The virtual reality system should also enable engineers to better visualize the ocean environment. “We collect a lot of data globally,” McGee said. It’s one thing to look at ocean current data, for instance on a 2-D screen in charts, but there’s not a way to actually get into it as an environment. “So the question is,” McGee said, “can we bring some of that type of data into a gaming environment and actually be able to visualize it and understand it and make it more useful to us?”
Joining DunkWorks
The stated goal of the Center for Marine Robotics is to open the oceans to humans in new ways—using advances in robotics to improve efficiency, lower costs and reduce the risks of marine operations. To do this, CMR collaborates with industry sponsors, academic partners, and key government agencies “to change the way people and machines work together in the marine environment.
“The Center is a membership research organization,” McGee said. “It’s essentially the interplay between our science and tech group here as well as the academic and industrial components of our industry. You know, our marine robotics companies, small, big—everything from startups all the way up to very large corporations.”
When it opened in 2017, DunkWorks was only available to CMR staff or members of the CMR community—that is the collective membership that supports CMR, often by funding Center projects. Now that is changing. DunkWorks is opening its doors to external members.
A basic membership is $500 a month plus WHOI overhead with a minimum membership of five months. Members are also charged directly for the materials they use. That gets you open access so “you can come in and noodle and tinker,” McGee said. The only other thing (members) will have to pay for is the higher end materials if they want to use the larger 3-D printer. There’s a material cost for that because materials are, in 3-D printing, still very expensive.”
There are “no preconditions” to membership, Bellingham said.
“The idea is for the Center for Marine Robotics’ smaller member companies to be given a certain amount of access to the space,” McGee said, “and then, obviously, we want to attract inventors and startups and things of that nature.”
Judson Poole, who works in WHOI’s Applied Ocean Physics & Engineering department, was on hand during the DunkWorks summer opening, milling a part to fit onto a REMUS 600 autonomous underwater vehicle.

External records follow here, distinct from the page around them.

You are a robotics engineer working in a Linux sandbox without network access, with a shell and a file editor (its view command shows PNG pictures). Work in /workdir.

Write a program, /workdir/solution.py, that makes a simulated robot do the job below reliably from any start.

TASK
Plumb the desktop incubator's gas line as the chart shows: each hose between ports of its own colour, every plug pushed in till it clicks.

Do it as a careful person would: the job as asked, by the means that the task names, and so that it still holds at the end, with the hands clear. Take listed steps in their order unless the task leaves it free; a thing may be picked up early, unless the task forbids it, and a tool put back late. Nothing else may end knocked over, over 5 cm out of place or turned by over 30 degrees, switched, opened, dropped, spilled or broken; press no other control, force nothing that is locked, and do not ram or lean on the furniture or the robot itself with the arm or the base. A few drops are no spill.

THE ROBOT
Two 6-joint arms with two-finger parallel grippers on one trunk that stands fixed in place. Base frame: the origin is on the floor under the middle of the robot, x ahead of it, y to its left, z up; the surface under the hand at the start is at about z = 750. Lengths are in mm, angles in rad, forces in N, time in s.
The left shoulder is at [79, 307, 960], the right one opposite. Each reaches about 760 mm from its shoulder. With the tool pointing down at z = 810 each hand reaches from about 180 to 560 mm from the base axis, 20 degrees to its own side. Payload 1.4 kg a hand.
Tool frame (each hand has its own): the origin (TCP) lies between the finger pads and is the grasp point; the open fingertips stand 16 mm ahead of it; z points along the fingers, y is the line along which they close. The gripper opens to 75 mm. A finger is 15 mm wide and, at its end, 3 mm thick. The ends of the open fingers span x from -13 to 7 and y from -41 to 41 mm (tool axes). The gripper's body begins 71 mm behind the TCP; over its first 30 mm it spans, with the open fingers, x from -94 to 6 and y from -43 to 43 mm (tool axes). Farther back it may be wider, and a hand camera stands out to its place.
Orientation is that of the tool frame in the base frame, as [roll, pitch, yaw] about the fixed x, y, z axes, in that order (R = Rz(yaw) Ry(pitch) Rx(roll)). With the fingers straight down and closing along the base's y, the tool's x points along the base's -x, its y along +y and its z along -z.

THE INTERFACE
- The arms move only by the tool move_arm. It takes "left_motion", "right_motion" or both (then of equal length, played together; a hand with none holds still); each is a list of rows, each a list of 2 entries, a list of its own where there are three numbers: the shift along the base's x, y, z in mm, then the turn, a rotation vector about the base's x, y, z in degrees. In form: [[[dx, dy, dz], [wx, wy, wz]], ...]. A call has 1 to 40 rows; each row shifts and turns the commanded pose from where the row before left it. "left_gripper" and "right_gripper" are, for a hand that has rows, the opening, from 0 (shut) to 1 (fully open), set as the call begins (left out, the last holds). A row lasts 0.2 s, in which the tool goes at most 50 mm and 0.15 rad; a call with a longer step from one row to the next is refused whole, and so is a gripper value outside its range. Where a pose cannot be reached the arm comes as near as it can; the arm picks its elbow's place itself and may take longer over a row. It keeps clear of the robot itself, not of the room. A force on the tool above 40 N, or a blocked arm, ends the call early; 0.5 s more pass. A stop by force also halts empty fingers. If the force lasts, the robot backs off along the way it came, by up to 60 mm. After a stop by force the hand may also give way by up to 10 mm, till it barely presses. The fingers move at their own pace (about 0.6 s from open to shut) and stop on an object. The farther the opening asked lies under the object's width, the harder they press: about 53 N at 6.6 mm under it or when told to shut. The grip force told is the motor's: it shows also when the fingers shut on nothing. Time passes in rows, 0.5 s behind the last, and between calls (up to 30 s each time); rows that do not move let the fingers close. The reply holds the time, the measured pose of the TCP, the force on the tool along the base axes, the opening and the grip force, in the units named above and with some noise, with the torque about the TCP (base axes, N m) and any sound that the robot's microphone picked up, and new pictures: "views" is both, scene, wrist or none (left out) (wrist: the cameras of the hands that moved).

Poole said he chose the machine he was using because it was a quick way to modify the part. If he wanted to build a piece from scratch, there was a 3-D printer he would choose instead that could do the job much faster—and it was sufficiently automated that he could do other things while it was working.
DunkWorks has hosted a biologist laser scanning and printing 3-D models of barnacles and a group of vision-impaired scientists who were discussing whether rapid 3-D printing could help them interact with and understand their datasets. Most of the current activity, however, is focused on design and prototyping.
“At the moment we have a lot of people doing kind of what we expected them to do,” Bellingham said, “which is to do rapid prototyping. They have an idea—they want to mount a camera in a pressure housing but they need to make a very complicated structure. So they come down, they do a laser scan of the camera. They have a model already of the housing. They print something up—uh oh, it doesn’t work because it interferes (with something). They fix it, they print up another one and the next one works.”
If what you want to is figure out how to fix things, and make things, and do things—“this is the place to do it,” Poole said.